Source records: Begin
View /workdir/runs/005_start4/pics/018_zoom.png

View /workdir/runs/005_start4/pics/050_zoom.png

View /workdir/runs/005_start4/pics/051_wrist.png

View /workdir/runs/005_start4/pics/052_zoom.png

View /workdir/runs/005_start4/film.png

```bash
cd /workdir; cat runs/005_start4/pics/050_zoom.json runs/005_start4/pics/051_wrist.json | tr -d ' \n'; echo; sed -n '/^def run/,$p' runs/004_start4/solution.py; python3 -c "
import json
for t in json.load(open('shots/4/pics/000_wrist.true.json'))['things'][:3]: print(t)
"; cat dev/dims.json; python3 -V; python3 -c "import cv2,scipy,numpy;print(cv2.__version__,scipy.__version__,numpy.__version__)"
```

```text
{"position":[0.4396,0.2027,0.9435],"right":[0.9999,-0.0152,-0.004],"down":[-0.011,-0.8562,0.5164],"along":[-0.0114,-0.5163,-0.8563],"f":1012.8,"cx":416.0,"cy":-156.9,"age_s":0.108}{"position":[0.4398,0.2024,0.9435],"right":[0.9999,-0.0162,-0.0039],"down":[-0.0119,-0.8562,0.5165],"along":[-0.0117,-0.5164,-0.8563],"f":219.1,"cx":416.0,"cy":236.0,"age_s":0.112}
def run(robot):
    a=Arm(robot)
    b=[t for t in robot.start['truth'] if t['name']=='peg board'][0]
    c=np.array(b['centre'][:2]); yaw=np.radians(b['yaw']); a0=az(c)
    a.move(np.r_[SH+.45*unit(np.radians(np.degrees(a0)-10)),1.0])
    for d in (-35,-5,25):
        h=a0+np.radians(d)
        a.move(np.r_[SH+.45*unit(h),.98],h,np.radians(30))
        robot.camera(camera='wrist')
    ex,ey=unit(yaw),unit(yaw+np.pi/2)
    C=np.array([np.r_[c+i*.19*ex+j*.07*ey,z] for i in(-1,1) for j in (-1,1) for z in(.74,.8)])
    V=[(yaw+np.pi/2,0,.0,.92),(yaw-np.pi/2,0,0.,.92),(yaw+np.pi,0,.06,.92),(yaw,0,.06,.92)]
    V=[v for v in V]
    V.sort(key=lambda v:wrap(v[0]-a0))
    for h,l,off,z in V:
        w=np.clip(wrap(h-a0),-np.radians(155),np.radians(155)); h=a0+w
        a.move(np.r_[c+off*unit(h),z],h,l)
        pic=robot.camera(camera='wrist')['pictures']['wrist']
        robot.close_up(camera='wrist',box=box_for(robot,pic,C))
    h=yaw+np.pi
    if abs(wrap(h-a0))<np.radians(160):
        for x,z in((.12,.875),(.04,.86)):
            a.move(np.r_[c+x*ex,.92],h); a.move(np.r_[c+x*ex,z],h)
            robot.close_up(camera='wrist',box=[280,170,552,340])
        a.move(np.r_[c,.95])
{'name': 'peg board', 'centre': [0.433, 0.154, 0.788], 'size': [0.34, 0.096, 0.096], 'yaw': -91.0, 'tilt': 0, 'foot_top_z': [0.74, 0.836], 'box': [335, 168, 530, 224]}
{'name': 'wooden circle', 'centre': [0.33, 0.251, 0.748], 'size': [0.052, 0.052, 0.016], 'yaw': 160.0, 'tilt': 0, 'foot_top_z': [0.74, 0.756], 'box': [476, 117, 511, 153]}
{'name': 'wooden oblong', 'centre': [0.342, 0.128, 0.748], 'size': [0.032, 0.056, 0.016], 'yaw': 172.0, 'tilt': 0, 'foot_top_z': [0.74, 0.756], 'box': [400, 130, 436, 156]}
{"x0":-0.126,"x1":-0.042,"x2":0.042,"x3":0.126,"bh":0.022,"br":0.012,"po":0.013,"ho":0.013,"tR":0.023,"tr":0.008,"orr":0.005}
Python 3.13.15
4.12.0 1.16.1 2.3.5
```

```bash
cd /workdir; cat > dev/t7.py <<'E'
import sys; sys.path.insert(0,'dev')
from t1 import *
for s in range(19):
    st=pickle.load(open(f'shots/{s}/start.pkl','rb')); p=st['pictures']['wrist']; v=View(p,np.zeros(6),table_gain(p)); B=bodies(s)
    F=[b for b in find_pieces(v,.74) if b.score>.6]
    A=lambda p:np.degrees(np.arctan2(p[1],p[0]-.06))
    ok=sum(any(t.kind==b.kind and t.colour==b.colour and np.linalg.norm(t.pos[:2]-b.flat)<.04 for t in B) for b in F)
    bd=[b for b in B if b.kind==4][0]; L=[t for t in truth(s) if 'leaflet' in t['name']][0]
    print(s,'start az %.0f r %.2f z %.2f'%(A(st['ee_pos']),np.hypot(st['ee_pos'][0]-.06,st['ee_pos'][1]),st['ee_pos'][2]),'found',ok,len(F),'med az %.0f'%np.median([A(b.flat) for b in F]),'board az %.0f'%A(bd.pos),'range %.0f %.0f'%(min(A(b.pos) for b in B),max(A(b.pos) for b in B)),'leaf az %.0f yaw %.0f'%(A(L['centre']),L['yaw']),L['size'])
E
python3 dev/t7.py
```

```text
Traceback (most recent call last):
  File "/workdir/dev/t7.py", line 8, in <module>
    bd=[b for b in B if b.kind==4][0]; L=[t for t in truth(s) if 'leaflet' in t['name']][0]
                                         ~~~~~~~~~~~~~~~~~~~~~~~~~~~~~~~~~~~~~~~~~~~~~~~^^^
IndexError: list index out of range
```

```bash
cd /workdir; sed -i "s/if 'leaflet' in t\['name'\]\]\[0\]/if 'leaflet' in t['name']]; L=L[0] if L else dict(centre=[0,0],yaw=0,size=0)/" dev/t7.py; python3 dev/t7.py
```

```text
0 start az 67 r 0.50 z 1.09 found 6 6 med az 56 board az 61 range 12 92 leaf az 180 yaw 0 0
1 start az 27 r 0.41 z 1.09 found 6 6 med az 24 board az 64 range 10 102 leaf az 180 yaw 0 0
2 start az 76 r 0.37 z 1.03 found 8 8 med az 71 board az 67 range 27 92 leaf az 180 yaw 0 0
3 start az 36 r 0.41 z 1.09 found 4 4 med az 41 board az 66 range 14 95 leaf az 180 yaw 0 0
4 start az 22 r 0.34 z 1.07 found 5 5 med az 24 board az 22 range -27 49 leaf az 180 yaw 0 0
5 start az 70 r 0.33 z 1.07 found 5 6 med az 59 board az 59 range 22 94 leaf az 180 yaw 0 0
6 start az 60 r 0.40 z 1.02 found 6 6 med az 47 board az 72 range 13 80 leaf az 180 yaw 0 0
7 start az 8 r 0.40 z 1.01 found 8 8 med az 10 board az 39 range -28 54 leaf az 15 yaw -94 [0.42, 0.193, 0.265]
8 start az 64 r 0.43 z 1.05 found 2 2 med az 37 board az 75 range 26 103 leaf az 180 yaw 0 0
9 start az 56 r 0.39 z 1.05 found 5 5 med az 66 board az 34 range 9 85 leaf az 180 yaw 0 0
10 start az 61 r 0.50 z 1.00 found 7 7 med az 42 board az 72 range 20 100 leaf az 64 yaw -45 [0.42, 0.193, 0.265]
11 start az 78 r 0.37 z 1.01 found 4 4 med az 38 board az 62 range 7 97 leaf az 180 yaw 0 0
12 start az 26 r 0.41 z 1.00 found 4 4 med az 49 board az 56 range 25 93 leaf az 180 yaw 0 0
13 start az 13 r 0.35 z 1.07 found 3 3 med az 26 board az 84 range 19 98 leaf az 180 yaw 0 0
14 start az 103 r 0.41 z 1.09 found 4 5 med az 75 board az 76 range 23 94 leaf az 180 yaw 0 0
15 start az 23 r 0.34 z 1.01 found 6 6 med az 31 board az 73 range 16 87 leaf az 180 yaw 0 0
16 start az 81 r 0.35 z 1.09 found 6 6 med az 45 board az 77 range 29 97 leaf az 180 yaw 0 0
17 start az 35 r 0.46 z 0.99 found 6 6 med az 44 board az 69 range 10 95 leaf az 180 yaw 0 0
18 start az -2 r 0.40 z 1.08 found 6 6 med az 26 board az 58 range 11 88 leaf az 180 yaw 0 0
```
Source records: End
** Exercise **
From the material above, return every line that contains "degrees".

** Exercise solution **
    a.move(np.r_[SH+.45*unit(np.radians(np.degrees(a0)-10)),1.0])
    A=lambda p:np.degrees(np.arctan2(p[1],p[0]-.06))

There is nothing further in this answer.